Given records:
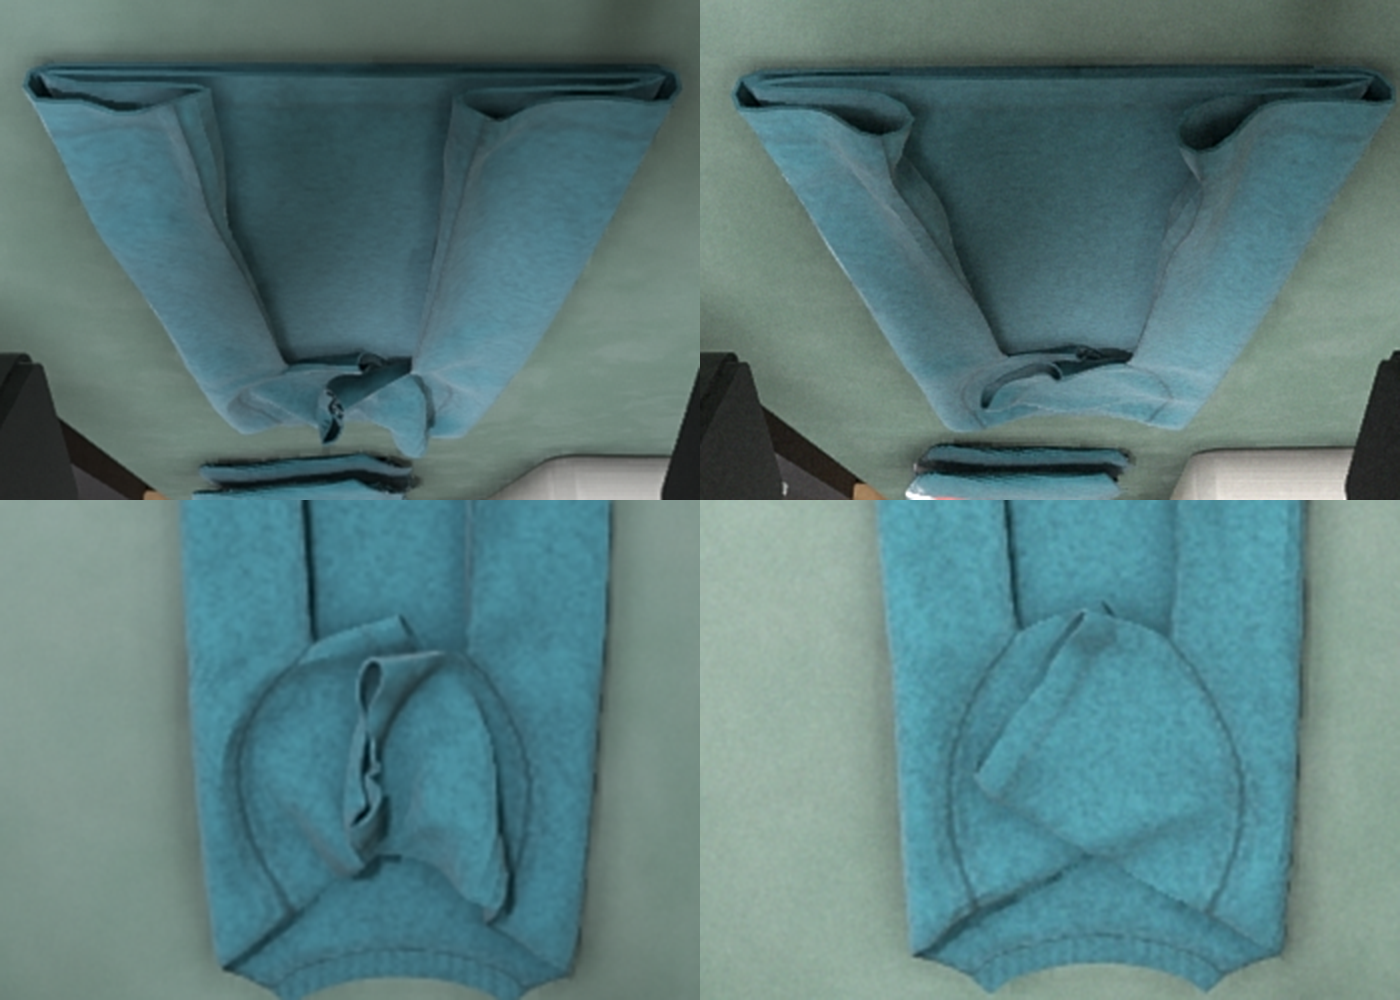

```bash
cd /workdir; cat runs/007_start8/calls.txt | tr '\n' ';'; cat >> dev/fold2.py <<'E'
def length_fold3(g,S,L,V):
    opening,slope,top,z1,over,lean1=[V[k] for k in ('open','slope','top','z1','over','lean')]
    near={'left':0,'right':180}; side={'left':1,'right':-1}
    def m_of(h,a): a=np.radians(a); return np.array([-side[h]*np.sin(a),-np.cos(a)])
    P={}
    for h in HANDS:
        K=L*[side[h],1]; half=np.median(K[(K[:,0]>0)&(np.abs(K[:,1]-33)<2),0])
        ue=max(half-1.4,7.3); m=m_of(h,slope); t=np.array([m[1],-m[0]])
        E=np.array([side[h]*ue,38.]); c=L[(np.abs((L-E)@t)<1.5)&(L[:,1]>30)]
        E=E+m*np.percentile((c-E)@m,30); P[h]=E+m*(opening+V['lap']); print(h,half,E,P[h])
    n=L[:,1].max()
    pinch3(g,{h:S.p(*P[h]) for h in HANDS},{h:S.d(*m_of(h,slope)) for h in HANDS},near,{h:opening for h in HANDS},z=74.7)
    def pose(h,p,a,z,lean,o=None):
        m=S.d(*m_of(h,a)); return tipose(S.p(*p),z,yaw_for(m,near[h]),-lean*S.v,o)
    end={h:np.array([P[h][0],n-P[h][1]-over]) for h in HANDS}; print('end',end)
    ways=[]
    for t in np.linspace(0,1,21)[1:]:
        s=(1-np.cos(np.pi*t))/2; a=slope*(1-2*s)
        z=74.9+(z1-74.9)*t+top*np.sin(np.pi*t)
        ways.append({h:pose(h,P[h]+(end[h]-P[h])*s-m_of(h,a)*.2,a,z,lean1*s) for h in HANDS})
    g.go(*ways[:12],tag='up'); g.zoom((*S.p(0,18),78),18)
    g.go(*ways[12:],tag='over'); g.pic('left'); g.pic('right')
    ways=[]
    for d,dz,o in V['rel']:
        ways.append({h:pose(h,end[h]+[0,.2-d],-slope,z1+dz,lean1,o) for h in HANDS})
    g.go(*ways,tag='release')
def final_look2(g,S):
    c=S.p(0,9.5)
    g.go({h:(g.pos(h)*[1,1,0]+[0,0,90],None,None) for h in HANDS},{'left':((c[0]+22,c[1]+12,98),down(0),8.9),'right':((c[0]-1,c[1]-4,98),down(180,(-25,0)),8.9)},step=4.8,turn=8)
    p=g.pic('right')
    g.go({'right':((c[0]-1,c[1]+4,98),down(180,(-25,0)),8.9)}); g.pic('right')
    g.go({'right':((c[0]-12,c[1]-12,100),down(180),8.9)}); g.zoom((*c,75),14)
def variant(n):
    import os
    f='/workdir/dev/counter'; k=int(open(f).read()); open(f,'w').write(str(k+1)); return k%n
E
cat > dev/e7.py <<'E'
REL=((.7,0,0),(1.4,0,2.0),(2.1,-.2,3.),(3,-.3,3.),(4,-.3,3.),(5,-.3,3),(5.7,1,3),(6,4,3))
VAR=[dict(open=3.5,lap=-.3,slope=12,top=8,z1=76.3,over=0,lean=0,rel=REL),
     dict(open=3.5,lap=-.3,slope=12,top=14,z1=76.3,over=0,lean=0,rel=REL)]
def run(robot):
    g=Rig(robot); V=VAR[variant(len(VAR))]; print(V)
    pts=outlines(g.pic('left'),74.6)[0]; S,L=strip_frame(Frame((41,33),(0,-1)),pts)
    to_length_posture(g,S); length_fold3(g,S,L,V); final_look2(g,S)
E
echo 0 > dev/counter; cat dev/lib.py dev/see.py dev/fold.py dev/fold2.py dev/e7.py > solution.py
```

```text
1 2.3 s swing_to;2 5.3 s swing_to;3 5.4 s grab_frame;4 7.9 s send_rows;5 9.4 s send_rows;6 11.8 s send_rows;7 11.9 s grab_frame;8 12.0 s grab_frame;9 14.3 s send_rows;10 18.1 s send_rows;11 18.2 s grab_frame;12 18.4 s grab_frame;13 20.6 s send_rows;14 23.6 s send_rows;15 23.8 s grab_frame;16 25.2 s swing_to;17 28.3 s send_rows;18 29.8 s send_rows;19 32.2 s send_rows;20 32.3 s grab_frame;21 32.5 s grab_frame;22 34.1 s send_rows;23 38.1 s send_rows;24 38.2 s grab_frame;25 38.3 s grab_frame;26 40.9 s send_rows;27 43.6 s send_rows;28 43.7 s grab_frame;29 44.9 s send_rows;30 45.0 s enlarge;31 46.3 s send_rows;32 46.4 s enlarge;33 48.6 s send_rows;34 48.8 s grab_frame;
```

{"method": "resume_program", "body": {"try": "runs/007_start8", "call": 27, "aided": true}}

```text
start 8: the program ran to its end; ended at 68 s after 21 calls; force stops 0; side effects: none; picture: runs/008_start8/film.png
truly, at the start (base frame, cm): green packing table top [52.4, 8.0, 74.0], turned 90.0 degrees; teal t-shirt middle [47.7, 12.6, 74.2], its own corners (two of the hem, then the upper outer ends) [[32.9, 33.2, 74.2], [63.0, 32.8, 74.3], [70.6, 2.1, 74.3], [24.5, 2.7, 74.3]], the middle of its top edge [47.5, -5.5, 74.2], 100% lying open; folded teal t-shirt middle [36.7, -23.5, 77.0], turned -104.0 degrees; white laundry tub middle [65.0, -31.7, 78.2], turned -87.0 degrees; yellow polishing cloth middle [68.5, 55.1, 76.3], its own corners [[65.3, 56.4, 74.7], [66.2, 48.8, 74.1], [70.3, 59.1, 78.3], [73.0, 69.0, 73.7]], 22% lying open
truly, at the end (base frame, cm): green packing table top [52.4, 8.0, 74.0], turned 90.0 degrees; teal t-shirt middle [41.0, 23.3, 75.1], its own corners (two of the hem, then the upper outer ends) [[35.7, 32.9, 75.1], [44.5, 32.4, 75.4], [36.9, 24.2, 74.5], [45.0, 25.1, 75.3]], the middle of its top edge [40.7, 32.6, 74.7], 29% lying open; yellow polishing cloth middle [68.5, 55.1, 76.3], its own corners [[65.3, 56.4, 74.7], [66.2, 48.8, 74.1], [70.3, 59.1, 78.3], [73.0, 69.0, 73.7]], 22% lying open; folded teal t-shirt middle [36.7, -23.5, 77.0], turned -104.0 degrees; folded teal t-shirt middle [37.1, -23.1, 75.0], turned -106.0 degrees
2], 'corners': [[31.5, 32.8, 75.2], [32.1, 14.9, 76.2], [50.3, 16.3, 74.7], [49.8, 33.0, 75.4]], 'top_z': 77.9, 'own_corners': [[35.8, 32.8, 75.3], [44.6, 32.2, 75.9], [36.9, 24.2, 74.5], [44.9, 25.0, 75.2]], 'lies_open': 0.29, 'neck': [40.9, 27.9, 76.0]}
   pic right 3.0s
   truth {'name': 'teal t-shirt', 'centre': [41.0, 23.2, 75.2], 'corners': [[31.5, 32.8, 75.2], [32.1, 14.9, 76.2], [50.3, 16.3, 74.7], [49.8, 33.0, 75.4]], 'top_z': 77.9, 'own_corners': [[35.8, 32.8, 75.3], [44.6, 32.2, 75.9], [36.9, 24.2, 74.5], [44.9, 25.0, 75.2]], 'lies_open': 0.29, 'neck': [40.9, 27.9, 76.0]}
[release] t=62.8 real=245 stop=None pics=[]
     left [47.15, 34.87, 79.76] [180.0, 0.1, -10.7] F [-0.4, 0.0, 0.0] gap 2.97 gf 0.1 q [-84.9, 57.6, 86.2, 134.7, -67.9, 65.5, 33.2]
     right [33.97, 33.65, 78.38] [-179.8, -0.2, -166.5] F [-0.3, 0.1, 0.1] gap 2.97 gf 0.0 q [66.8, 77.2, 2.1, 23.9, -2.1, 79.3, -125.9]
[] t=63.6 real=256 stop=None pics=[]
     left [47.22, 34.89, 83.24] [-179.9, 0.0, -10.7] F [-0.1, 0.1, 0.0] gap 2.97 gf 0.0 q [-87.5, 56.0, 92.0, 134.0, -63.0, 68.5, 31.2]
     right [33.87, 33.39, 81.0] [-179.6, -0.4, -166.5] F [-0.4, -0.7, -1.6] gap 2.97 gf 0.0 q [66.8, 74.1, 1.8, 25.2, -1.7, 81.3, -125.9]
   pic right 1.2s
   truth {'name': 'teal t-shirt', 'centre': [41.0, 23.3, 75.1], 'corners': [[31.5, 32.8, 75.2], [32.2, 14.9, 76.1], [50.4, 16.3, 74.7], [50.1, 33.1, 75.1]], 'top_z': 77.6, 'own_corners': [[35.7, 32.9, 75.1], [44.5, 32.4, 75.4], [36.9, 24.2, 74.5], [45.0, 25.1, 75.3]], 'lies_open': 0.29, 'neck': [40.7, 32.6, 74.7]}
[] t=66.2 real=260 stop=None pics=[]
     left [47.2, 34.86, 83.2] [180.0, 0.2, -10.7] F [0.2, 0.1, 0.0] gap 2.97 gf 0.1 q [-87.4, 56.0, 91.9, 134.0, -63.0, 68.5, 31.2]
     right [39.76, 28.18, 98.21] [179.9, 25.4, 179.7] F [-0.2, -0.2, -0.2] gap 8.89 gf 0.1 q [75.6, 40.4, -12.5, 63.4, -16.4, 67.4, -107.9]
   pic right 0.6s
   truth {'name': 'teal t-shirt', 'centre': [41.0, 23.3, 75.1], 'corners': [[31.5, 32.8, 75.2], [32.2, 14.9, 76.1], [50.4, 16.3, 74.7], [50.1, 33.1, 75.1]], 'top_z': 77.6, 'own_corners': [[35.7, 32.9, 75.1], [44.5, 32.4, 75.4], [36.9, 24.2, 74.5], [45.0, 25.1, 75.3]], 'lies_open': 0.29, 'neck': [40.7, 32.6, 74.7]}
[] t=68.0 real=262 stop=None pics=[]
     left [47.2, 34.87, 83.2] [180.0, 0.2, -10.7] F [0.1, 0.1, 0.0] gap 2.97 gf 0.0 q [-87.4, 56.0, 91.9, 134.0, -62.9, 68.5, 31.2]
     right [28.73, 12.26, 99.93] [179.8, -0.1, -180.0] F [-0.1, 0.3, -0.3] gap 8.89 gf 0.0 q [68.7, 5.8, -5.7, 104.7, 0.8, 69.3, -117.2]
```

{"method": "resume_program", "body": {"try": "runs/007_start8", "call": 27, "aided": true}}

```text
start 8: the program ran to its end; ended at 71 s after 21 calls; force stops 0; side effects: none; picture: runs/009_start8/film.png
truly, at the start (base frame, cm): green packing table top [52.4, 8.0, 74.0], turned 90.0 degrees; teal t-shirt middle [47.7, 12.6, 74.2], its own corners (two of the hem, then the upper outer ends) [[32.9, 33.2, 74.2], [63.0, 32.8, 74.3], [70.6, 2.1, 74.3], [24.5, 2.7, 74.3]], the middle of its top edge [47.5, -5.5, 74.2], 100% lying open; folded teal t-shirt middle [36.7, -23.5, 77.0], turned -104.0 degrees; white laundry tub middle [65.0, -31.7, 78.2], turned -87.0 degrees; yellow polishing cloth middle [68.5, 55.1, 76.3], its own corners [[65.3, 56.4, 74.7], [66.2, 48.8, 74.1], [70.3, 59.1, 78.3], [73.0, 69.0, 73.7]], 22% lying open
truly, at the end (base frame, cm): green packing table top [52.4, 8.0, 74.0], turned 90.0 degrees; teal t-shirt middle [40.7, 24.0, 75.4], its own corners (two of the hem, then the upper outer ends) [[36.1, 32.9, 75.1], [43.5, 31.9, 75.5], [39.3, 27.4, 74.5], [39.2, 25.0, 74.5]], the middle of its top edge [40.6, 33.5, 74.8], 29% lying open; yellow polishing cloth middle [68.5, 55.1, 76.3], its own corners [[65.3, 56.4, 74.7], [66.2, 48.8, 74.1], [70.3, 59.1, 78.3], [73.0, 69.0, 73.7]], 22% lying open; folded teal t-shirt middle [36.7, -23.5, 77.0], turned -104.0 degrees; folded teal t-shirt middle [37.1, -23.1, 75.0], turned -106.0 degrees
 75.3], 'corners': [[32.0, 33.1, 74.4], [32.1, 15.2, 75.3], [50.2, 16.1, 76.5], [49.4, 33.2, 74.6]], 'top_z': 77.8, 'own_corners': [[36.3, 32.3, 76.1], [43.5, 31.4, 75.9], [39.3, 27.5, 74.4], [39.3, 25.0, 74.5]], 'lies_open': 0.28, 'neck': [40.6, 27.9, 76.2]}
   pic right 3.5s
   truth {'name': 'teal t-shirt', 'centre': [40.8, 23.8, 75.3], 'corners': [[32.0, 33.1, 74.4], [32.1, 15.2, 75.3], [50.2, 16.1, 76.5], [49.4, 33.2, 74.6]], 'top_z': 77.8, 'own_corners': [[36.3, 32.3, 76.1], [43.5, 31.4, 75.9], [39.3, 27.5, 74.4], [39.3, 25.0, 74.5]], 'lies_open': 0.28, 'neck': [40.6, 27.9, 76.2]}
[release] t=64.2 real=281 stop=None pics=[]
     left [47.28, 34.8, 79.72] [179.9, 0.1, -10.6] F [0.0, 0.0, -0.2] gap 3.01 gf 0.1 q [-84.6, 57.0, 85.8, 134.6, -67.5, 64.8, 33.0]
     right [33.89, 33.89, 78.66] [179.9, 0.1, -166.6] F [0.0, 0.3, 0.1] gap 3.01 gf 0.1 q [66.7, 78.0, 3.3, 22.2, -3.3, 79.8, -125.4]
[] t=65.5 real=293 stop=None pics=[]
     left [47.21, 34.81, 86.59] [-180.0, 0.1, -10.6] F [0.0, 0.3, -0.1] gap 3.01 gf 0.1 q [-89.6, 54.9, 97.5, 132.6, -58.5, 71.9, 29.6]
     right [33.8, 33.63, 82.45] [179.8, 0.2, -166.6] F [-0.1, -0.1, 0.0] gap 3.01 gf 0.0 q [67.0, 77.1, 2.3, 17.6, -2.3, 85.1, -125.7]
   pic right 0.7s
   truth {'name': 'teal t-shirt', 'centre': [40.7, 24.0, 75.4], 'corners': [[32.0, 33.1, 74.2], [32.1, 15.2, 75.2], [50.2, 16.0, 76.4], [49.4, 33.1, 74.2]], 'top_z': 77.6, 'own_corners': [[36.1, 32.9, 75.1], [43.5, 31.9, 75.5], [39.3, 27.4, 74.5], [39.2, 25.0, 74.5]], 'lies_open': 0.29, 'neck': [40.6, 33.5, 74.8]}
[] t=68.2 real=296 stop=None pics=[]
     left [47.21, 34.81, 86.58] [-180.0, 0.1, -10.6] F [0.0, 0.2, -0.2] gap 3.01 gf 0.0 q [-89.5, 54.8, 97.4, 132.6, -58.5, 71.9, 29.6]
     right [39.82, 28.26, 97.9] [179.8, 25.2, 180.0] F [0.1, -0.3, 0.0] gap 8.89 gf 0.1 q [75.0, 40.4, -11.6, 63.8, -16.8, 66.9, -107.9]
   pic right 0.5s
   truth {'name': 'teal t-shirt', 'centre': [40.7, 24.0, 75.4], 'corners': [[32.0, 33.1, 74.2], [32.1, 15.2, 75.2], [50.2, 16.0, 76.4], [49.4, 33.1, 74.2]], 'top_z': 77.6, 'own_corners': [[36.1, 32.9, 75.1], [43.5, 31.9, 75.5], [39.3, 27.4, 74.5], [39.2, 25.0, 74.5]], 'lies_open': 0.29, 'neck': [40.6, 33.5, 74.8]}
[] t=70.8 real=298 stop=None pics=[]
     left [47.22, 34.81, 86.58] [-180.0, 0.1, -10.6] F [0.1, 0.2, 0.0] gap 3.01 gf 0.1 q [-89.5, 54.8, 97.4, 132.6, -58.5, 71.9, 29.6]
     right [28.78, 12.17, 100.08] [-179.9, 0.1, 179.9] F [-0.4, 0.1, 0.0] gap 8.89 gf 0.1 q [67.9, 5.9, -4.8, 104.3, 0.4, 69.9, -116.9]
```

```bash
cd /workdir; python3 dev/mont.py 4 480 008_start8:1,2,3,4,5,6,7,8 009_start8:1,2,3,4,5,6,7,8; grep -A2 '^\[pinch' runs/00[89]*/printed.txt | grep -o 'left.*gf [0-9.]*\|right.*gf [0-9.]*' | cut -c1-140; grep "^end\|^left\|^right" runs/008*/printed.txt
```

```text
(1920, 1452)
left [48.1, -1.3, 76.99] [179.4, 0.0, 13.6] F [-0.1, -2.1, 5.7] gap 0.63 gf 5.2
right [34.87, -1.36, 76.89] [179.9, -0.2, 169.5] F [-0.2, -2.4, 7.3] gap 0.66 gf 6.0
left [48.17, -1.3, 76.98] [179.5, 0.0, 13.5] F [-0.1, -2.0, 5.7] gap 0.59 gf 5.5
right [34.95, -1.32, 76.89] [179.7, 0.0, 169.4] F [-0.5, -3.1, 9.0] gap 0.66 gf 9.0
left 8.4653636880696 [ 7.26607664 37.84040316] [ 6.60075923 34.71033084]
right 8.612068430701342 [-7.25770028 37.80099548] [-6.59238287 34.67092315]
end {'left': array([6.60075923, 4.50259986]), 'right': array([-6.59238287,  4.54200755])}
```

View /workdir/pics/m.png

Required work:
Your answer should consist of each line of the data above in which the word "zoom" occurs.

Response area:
    g.go(*ways[:12],tag='up'); g.zoom((*S.p(0,18),78),18)
    g.go({'right':((c[0]-12,c[1]-12,100),down(180),8.9)}); g.zoom((*c,75),14)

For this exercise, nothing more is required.